Good Book Club: John 5:1-18
A reflection by the Very Rev. Kristina Maulden, from the Cathedral of St. John in Albuquerque, New Mexico:
Jesus encounters a man lying by the pool of Siloam, unable to reach the purported healing waters. He has been unable to walk for 38 years. Jesus asks, “Do you want to get well?” Does he? Do we? Do we truly desire to get well? There is living water just outside of our grasp, it seems. Hope, reconciliation, forgiveness are all at hand. The streams of living water promise healing for the whole person. Those words echo through the centuries: Do you want to get well? The man beside the water tells Jesus that he has no one to help him. He was hindered by a physical barrier –his own body and by peoples’ indifference. Or maybe it was pride that kept him from asking for help. What is it that hinders us? We offer our own deeply felt and but crippling excuses. It may be anger or a history of feeling neglected or disbelief that anything can change that builds a wall between us and wholeness.
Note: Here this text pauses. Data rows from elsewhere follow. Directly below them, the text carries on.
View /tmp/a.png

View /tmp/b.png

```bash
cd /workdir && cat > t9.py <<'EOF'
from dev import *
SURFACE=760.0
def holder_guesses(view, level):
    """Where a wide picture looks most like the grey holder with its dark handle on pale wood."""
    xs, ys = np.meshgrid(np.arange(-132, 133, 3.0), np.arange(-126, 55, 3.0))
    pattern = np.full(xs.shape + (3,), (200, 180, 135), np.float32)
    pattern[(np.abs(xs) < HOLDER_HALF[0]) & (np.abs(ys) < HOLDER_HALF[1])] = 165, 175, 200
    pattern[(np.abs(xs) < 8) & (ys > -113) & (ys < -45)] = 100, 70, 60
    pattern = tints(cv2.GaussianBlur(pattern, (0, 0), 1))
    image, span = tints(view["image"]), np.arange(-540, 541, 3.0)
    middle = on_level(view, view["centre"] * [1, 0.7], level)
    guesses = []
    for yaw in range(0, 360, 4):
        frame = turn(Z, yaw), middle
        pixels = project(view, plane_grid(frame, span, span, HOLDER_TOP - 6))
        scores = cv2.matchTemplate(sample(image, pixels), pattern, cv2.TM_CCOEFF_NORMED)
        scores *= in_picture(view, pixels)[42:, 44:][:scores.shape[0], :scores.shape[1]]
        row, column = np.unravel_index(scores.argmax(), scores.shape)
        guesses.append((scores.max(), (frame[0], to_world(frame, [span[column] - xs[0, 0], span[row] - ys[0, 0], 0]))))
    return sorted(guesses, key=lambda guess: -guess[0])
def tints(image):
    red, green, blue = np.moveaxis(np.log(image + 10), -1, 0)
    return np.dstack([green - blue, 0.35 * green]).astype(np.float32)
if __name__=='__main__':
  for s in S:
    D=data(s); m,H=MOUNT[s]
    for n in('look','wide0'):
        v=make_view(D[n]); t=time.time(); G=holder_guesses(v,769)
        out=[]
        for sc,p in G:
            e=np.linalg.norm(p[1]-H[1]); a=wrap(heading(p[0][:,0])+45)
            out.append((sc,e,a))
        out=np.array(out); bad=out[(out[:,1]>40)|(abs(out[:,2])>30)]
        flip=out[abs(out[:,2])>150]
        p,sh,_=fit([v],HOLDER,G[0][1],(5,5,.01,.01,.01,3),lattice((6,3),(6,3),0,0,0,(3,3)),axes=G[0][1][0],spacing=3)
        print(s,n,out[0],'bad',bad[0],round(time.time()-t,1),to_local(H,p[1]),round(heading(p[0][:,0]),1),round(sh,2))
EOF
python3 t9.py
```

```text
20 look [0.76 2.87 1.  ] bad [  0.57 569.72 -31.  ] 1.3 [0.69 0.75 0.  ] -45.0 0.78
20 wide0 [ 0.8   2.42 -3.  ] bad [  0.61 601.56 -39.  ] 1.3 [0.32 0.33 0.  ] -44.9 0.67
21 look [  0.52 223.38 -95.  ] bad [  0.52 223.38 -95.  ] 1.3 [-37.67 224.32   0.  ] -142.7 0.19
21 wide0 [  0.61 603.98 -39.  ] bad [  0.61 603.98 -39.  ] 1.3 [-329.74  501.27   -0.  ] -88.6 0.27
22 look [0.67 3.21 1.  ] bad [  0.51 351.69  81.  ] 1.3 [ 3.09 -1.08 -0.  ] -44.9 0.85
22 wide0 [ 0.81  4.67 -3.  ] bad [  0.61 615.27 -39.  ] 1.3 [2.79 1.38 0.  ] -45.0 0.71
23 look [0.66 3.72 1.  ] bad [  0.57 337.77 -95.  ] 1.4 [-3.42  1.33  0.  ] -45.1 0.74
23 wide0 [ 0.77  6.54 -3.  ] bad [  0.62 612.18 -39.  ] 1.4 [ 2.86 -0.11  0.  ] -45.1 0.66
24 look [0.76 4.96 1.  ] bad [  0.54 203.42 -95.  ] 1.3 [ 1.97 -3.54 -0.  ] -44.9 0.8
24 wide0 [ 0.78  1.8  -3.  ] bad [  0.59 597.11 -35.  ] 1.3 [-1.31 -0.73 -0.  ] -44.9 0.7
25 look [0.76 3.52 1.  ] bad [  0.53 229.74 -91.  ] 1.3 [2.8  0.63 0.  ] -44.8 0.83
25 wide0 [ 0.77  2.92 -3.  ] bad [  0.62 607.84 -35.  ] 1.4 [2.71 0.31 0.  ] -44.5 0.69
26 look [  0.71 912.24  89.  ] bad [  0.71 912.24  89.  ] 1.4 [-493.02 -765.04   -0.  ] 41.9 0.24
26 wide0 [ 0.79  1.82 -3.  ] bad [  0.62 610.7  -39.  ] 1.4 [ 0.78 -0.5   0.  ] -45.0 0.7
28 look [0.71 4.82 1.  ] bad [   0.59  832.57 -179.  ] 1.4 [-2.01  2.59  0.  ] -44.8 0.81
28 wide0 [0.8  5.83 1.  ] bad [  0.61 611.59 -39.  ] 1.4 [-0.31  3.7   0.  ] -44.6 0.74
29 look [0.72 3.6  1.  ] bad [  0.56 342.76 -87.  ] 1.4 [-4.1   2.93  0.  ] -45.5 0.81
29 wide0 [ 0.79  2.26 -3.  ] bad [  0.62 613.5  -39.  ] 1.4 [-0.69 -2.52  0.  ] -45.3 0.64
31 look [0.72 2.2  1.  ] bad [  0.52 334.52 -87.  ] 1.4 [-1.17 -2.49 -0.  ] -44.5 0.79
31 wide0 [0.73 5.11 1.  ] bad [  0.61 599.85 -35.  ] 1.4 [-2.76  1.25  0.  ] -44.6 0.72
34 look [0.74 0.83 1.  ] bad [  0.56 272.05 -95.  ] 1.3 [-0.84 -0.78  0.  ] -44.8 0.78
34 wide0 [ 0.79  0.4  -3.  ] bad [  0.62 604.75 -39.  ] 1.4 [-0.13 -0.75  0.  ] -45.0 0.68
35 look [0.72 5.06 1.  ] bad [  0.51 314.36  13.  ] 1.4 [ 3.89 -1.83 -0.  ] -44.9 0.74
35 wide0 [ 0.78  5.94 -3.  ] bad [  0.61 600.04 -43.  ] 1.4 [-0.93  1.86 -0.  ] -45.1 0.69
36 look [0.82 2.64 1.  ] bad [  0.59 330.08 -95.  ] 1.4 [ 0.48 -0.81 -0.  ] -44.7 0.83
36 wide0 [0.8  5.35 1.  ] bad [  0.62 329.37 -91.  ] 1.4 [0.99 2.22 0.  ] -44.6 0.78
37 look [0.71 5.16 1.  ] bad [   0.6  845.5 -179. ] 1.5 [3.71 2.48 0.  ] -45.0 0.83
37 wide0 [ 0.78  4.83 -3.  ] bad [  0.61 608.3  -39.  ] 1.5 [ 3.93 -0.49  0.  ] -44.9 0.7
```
Sometimes our minds are fettered by thoughts of inadequacy, hopelessness, and distrust. Our souls may be aching in the darkness, afraid of the light, of peace, and of God. When we are called out and told to walk, we risk losing the comfort of the way it has always been. But, if we dare, what comes next by the power of the Spirit, will carry us to places of peace, joy and unquenchable love.